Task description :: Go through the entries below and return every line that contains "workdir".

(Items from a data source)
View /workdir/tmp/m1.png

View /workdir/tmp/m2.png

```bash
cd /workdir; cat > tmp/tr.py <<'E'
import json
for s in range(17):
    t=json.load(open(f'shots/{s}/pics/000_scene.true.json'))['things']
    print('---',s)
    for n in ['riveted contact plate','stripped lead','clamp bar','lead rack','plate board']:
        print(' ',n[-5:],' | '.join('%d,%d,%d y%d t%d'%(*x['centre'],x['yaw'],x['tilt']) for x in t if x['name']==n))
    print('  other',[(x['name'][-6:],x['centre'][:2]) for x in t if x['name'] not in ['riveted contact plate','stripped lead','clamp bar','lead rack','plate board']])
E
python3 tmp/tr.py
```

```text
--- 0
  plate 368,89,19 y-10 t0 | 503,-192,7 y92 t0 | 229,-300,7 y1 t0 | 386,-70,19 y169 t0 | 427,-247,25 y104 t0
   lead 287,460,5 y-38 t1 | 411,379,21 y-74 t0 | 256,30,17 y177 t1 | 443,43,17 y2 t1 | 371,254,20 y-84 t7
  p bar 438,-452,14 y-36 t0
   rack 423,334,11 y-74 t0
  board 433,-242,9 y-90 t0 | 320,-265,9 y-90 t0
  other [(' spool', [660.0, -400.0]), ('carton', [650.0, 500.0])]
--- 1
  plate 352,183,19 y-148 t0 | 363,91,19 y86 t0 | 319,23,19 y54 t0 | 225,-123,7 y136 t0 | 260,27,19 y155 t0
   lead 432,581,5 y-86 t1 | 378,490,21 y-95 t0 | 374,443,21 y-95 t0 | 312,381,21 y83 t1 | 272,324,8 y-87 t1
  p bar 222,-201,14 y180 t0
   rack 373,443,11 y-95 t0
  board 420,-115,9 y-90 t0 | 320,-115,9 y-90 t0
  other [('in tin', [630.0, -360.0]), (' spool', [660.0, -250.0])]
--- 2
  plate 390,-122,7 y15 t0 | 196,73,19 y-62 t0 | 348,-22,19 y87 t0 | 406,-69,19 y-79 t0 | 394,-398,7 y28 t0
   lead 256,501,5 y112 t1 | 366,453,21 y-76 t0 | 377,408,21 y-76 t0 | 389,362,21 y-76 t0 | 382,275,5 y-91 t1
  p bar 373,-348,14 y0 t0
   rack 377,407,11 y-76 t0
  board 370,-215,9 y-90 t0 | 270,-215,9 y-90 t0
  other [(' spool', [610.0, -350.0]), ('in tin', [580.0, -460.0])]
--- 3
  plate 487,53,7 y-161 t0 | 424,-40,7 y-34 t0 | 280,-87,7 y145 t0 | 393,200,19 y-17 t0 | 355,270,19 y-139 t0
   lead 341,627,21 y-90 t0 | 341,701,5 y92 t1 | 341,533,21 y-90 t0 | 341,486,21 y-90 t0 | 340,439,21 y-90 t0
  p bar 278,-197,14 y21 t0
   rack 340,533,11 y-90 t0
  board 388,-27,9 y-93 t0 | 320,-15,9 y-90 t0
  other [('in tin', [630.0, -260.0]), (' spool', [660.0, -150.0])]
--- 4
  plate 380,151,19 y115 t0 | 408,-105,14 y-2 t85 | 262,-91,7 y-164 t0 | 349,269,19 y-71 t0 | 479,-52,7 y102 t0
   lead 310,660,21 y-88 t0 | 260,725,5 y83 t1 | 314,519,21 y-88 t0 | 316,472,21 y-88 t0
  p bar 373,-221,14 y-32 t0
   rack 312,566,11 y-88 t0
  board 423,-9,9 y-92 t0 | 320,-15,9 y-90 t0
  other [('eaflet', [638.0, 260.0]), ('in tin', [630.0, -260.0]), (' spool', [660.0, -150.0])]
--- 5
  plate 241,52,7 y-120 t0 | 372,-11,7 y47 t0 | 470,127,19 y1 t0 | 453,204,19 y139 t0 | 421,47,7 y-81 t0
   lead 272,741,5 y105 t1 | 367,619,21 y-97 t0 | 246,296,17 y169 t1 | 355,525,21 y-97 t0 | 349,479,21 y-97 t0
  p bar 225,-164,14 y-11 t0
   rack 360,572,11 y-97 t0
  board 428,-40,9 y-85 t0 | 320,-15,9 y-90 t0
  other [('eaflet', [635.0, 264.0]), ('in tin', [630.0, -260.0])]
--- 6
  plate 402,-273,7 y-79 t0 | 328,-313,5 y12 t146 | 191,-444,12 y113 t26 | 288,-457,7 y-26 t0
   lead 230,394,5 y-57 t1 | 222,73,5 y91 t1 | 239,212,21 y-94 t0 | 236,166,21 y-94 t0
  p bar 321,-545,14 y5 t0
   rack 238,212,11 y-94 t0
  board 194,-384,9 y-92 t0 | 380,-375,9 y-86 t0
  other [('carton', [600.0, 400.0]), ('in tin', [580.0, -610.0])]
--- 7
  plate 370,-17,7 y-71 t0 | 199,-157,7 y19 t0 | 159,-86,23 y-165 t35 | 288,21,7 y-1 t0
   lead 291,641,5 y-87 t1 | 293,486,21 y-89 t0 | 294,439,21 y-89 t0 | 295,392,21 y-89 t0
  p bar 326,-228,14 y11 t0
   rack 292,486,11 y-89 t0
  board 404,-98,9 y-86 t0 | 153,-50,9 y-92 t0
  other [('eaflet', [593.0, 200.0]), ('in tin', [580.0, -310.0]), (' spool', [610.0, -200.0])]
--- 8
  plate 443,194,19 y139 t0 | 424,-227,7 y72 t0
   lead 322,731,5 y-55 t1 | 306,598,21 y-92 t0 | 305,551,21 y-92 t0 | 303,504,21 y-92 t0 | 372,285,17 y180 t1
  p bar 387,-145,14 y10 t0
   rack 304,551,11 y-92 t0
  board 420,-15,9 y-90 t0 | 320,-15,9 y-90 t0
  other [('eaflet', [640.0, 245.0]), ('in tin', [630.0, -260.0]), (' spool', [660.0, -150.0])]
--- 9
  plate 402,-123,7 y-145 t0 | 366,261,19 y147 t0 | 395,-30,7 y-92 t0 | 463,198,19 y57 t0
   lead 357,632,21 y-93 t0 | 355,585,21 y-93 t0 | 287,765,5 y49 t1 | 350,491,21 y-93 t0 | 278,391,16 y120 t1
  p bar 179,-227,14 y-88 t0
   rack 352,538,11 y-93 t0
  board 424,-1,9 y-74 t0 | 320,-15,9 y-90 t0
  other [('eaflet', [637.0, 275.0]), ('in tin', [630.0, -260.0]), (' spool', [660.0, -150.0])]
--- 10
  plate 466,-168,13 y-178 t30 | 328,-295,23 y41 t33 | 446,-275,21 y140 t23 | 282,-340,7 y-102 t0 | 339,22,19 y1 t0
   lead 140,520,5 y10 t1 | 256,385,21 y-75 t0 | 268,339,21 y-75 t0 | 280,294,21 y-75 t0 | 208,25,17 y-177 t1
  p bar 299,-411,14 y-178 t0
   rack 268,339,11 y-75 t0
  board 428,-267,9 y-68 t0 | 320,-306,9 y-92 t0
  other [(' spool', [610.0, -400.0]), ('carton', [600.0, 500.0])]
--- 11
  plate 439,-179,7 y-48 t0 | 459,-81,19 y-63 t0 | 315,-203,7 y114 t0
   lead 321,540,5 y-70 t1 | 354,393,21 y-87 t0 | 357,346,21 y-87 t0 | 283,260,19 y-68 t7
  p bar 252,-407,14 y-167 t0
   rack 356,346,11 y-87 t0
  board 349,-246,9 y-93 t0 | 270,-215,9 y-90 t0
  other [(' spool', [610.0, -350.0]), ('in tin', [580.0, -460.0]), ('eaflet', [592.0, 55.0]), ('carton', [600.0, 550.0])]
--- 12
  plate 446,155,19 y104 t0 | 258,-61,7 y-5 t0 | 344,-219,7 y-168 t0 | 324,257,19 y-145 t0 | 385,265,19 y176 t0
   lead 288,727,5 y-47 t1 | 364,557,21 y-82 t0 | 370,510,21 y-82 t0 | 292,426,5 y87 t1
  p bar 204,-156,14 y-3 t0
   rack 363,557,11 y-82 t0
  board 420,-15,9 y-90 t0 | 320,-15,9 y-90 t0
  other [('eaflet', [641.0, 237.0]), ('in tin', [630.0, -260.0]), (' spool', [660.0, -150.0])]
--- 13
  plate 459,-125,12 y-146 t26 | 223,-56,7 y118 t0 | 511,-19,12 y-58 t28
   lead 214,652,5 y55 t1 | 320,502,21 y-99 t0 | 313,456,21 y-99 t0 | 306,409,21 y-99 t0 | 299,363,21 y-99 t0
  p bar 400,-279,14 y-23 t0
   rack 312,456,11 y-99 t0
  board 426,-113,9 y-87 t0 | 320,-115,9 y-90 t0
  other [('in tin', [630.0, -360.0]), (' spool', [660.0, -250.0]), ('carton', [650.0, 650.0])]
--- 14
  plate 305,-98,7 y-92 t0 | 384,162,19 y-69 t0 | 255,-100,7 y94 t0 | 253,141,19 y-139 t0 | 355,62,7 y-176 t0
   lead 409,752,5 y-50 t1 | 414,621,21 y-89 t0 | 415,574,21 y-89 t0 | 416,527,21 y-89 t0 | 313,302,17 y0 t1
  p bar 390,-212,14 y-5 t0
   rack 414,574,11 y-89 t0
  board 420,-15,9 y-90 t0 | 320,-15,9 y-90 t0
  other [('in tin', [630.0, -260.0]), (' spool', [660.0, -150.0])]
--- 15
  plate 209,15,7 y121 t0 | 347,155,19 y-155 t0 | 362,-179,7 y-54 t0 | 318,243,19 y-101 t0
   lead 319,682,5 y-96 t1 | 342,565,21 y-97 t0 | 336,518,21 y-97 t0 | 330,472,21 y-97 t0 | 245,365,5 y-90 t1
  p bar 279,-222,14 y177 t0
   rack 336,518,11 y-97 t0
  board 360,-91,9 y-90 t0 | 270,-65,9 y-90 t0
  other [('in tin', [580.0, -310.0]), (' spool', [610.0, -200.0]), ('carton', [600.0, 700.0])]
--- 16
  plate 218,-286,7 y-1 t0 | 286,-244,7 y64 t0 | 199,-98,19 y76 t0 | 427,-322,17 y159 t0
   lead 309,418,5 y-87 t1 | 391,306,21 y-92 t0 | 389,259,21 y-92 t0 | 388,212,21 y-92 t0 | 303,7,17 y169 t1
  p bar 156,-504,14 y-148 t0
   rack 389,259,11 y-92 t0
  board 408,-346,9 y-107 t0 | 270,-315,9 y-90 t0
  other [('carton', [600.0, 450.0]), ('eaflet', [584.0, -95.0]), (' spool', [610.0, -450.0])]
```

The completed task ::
View /workdir/tmp/m1.png
View /workdir/tmp/m2.png
cd /workdir; cat > tmp/tr.py <<'E'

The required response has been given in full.